On Mon, 19 Jul 2004, Chris Perreault wrote:

> I must have missed the detail somewhere. I went from scouring the web, to
> picking up the Squid the Definitive Guide, to joining this list, to
> searching more, then finally deciding we were better off paying one of the
> knowleable consultants out there (listed on squid-cache.org). We went with
> squid3.0PRE3 which introduced even stranger concepts to me:)

It is a strange beast ;-)

> Not sure what happened to that auth_on_acceleration or if its included
> in the source now, but the approach we ended up taking either is a
> complicated way of doing it or really drove home how important it was
> for us to have someone who knew what they were doing assisting us:)

Squid-3 is not plauged by the same authentication issues wrt 
acceleration as Squid-2 is. It works right out of the box.

In a Squid-3 setup you should not need any more than

a) Define the port(s) where Squid should listen for requests 
(http_port/https_port) and their properties.

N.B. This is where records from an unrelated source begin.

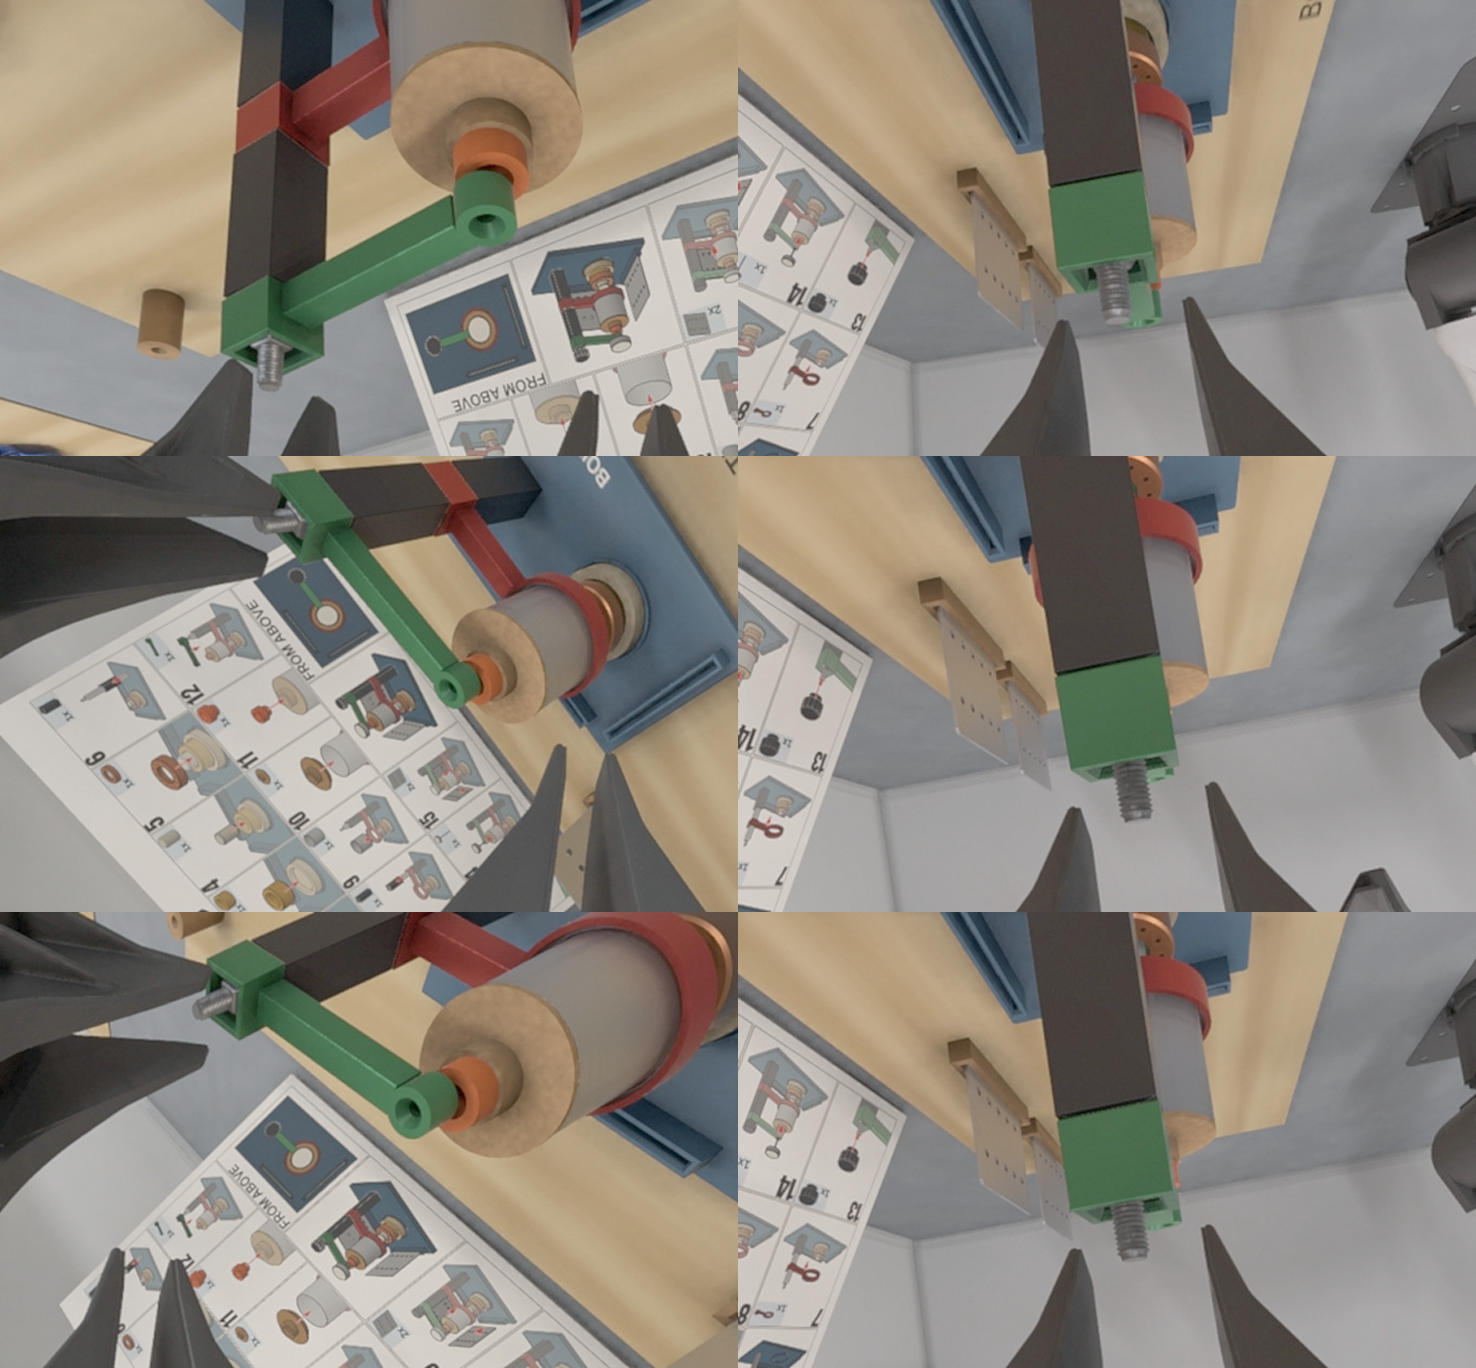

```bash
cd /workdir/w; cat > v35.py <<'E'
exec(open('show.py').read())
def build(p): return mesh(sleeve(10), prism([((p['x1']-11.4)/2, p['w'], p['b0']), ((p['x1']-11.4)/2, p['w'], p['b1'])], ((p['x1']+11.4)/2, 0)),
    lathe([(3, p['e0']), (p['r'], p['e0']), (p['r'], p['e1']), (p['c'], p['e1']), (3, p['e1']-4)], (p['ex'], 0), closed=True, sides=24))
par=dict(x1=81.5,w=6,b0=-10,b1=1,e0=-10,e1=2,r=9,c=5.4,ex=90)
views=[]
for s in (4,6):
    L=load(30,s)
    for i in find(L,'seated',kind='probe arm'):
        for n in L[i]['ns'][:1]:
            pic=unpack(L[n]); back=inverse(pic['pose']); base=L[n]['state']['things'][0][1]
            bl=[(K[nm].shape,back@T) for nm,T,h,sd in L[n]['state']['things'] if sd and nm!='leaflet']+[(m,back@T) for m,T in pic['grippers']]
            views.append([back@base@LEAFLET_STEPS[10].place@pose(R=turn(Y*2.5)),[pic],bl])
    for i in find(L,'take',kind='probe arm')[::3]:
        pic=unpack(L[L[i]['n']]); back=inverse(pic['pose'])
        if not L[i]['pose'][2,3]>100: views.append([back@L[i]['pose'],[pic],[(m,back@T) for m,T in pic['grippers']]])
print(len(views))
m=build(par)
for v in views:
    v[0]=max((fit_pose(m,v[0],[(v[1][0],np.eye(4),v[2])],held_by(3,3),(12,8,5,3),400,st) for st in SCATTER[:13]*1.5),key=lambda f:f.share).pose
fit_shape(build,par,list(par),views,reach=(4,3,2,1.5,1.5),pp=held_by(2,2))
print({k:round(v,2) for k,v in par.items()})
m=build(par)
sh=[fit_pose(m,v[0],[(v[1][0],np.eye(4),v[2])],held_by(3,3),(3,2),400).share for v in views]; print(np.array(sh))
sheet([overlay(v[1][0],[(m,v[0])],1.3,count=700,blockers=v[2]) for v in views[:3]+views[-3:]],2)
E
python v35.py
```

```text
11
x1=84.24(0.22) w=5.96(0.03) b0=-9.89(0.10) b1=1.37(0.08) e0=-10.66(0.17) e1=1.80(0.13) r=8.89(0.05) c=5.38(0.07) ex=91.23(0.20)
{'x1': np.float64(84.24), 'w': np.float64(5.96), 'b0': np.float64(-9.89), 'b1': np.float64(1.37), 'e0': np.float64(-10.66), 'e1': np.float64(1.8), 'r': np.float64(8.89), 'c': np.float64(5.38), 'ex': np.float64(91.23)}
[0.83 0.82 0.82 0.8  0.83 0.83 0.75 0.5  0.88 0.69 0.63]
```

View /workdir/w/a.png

b) Define servers where Squid should forward requests using the cache_peer 
directive.

c) Configure authentication using the auth_param directive, and maybe 
cache_peer_access if you have multiple servers for different content.

d) Set up access controls in http_access allowing access to what should be 
allowed to who should be allowed to see it.


But be warned that Squid-3.0 is still in development and not yet 
considered ready for production use. If you use Squid-3.0 you should be 
using the nightly snapshots, the PRE3 release is quite dated and there has 
been very many bugfixes since then.. 

> And looking at my subject line above...I messed that up because it isn't a
> transparent proxy, its an accelerated proxy..doh.

This was pretty clear from your message. Don't worry.